The results were immediate. Claude’s ranking in the U.S. App Store climbed from No. 42 at the start of the year to the top. On February 28, after OpenAI signed a Pentagon contract that sparked the QuitGPT movement, Claude first took the No. 1 spot in the U.S. App Store free apps, for the first time ever surpassing ChatGPT. Free active users grew by 60%, daily registrations quadrupled, and paid users doubled within a week.
Anthropic’s revenue structure is completely different from OpenAI’s: more than 80% comes from enterprise clients, and annual recurring revenue often surged from about $9 billion to $19 billion. Enterprise tools such as Claude Code and Cowork have contributed at least $1 billion. Anthropic does not need the advertising value of free users; it needs enterprise clients to trust that their data won’t be used for ads, which creates a premium for privacy.

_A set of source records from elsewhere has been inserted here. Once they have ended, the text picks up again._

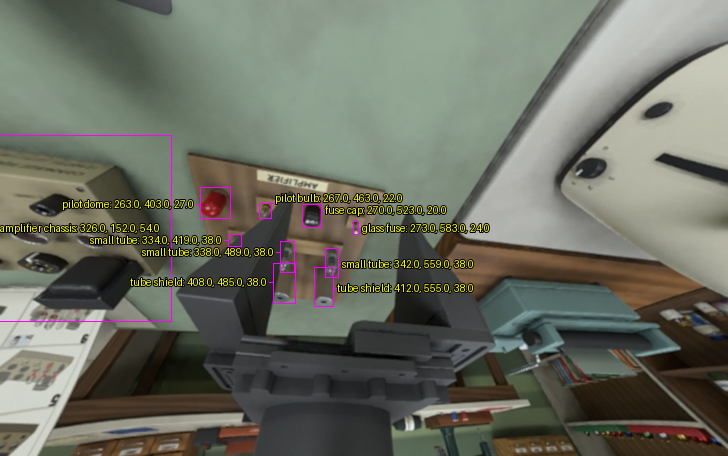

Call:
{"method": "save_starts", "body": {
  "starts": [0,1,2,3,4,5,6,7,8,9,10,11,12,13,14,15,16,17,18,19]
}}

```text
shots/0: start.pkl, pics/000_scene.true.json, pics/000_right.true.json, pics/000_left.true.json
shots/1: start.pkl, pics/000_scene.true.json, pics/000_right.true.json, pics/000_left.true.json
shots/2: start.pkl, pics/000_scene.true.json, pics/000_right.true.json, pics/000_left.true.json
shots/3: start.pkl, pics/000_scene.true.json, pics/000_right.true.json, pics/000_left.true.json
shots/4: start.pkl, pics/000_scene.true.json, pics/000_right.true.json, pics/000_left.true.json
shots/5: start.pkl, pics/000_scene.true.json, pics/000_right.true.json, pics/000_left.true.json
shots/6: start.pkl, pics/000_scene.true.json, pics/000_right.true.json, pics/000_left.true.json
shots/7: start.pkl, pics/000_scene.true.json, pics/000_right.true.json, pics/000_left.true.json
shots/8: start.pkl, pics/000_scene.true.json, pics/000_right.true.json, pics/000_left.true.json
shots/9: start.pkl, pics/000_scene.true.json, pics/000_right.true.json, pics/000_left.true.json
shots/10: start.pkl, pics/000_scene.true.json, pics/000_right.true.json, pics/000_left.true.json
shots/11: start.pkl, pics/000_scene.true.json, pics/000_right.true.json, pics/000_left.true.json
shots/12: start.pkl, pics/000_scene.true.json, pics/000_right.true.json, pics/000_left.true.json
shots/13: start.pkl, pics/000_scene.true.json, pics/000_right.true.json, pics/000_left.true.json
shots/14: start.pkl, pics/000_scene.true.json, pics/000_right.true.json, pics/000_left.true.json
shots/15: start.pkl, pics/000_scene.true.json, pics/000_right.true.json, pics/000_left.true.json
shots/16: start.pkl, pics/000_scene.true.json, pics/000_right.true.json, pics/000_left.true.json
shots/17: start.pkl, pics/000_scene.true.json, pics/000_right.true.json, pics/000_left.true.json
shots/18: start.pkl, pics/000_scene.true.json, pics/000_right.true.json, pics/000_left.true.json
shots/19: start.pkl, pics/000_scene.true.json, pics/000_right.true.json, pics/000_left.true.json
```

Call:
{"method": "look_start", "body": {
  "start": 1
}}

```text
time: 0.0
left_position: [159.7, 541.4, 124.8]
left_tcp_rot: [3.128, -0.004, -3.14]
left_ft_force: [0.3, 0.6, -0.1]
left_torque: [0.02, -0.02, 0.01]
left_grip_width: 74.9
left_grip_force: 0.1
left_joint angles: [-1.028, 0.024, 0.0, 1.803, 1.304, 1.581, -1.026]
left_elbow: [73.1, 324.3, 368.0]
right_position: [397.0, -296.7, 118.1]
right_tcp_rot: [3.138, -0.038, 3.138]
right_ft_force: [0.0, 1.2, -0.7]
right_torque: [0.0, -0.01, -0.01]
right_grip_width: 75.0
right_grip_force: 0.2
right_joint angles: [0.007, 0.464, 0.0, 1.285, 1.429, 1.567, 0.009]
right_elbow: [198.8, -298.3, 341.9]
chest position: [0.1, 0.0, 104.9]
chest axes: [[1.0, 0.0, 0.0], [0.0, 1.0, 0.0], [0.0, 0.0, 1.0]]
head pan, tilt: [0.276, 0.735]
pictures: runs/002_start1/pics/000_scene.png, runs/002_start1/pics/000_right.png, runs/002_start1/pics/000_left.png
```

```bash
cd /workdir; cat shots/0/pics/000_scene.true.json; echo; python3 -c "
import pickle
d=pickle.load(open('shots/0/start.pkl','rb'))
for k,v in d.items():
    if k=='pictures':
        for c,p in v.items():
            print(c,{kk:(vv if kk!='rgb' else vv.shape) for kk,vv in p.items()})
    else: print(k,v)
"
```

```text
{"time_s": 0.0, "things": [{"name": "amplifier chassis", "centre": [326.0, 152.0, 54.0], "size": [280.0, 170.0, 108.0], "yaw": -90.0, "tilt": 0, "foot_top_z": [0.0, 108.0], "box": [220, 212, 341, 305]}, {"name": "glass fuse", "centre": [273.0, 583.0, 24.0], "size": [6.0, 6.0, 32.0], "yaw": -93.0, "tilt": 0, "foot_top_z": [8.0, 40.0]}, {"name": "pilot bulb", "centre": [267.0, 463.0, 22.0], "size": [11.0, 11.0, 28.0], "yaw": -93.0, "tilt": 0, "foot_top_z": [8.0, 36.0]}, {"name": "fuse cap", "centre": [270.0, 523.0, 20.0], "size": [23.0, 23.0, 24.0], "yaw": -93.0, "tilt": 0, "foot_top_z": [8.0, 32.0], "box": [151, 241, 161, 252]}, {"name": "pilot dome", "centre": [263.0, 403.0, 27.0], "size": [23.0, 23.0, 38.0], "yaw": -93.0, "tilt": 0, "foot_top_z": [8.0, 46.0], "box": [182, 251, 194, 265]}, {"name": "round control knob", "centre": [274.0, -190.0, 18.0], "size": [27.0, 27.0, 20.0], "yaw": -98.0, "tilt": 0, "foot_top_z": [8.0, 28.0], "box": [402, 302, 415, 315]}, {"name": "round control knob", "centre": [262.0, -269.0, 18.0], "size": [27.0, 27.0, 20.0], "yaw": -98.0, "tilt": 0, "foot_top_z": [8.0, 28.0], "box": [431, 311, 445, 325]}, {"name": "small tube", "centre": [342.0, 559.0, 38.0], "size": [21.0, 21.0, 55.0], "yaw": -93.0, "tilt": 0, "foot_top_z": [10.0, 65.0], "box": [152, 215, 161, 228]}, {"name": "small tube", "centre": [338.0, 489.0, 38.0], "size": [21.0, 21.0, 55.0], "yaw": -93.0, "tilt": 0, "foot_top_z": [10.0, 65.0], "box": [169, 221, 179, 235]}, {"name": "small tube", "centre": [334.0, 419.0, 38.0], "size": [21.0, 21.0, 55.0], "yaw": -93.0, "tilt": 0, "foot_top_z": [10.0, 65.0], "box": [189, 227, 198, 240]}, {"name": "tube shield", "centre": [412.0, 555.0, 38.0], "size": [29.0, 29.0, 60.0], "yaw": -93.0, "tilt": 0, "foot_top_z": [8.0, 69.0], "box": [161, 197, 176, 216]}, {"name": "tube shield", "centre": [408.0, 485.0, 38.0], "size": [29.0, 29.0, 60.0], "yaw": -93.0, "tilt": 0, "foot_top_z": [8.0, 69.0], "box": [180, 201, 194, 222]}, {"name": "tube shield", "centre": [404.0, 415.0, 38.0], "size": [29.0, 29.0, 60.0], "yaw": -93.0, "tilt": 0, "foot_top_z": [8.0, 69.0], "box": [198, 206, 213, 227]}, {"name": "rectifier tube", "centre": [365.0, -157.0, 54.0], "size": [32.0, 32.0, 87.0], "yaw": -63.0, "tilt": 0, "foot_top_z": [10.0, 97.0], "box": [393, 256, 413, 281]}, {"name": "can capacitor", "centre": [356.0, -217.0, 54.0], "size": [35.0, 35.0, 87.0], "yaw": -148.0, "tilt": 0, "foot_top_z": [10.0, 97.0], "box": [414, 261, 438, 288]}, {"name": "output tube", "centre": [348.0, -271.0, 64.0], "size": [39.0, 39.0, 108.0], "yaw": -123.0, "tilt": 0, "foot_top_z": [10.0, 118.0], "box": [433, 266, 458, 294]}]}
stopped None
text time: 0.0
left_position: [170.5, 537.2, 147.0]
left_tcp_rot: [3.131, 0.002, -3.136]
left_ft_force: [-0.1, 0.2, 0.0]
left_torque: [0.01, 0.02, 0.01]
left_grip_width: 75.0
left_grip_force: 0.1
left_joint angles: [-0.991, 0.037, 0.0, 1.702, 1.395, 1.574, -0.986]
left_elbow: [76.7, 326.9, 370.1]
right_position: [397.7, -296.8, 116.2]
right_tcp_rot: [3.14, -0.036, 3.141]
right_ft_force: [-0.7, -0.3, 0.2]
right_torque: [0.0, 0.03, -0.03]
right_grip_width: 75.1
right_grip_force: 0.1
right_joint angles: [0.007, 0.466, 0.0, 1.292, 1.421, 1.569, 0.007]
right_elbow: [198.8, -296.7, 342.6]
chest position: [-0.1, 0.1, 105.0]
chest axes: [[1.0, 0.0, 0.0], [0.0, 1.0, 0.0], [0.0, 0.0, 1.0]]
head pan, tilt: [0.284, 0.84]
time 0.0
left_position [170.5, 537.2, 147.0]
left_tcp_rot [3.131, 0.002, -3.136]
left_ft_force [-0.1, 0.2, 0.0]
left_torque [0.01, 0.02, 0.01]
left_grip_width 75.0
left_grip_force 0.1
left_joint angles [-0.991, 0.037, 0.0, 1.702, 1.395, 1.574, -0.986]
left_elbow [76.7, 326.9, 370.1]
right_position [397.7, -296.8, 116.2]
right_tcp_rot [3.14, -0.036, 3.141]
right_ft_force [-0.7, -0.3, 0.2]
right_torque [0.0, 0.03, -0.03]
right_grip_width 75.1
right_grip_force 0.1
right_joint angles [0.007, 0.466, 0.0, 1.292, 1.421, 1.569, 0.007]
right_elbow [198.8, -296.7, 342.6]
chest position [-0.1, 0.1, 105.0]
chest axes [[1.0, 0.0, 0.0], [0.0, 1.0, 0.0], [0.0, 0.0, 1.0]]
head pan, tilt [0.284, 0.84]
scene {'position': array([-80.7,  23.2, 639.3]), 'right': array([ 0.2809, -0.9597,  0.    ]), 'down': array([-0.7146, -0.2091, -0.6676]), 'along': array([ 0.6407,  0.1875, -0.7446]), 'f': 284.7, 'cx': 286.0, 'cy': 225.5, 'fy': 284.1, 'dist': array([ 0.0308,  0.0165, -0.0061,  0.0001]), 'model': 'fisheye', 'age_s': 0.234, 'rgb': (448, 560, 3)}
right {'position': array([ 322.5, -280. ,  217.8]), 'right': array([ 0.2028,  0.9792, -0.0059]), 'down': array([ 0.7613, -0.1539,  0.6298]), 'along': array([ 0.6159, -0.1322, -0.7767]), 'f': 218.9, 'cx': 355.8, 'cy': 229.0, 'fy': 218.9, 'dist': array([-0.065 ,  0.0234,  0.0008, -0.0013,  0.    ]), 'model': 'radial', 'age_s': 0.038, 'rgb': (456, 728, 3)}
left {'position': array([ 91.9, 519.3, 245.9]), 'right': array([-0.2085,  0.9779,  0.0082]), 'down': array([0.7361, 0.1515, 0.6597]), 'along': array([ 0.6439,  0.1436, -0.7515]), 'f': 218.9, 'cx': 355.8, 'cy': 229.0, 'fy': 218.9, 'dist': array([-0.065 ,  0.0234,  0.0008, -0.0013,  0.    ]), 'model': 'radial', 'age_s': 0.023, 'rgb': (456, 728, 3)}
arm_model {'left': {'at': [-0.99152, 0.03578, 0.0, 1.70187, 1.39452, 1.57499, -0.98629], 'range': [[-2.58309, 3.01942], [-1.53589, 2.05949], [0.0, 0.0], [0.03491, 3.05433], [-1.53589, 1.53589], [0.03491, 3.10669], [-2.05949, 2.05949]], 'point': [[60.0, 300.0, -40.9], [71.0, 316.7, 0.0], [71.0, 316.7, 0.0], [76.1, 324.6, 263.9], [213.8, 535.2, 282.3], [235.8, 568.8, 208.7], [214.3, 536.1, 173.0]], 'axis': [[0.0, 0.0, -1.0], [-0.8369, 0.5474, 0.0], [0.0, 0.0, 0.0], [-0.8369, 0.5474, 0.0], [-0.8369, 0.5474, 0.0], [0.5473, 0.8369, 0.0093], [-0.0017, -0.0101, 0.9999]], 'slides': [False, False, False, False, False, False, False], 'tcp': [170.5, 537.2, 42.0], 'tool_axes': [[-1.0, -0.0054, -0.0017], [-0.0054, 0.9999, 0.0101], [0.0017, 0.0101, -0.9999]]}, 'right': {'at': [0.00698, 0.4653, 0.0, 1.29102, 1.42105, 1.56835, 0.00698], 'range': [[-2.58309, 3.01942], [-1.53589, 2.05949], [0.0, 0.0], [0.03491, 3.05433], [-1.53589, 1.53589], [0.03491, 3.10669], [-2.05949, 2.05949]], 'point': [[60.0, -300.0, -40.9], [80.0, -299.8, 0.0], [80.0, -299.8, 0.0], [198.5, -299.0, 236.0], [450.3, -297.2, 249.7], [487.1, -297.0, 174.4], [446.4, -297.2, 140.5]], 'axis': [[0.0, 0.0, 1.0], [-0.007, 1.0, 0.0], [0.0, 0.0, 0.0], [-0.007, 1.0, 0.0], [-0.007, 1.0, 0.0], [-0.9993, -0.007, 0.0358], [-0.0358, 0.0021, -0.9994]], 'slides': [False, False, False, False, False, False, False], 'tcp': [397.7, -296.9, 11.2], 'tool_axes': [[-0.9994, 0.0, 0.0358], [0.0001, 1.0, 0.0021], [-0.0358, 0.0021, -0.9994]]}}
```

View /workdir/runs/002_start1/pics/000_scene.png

In this context, choosing not to run ads is a precise business decision: by giving up ad revenue, Anthropic strengthens the trust barrier with enterprise clients, thereby supporting higher subscription pricing.
However, “not running ads” is not an eternal virtue.
Stanford’s AI Index shows that the cost to achieve GPT-3.5 equivalent performance dropped by 280x within two years—from $20 per million tokens in November 2022 to $0.07 in October 2024. If model capabilities continue to converge and a price war in APIs breaks out, the enterprise subscription premium that Anthropic enjoys today could gradually be eroded. When model costs fall to the point where all competitors can provide near-identical performance, why would enterprise clients keep paying more for Claude?
No conclusion exists yet, but time will answer what this choice is worth.
There’s no such thing as a free lunch
OpenAI chose advertising; Anthropic chose to turn not running ads into a premium. They look like opposite paths, but both are answering the same question: when the inference cost of AI products can’t be covered by free models long-term, who pays?
OpenAI’s Ads Manager is not just an advertising product—it’s also a signal that the AI industry is shifting from free expansion to cost recovery.
But the bleeding-control method OpenAI chose exposes the most fragile part of this business. It needs to support an ad pricing model using the user group with the least commercial intent—who cost more to reach than Meta by 3 times.
This isn’t a problem that can be solved by user scale alone. 900 million weekly active users is a nice number, but if those 900 million people come to ChatGPT to write emails rather than buy things, advertisers will eventually vote with their feet.
Ads can be a revenue source for AI products, but they shouldn’t be the only answer. Because when a product’s business model requires users to stay for as long as possible and expose as much intent as possible, that product is no longer an assistant to the user—it becomes an assistant to the advertiser.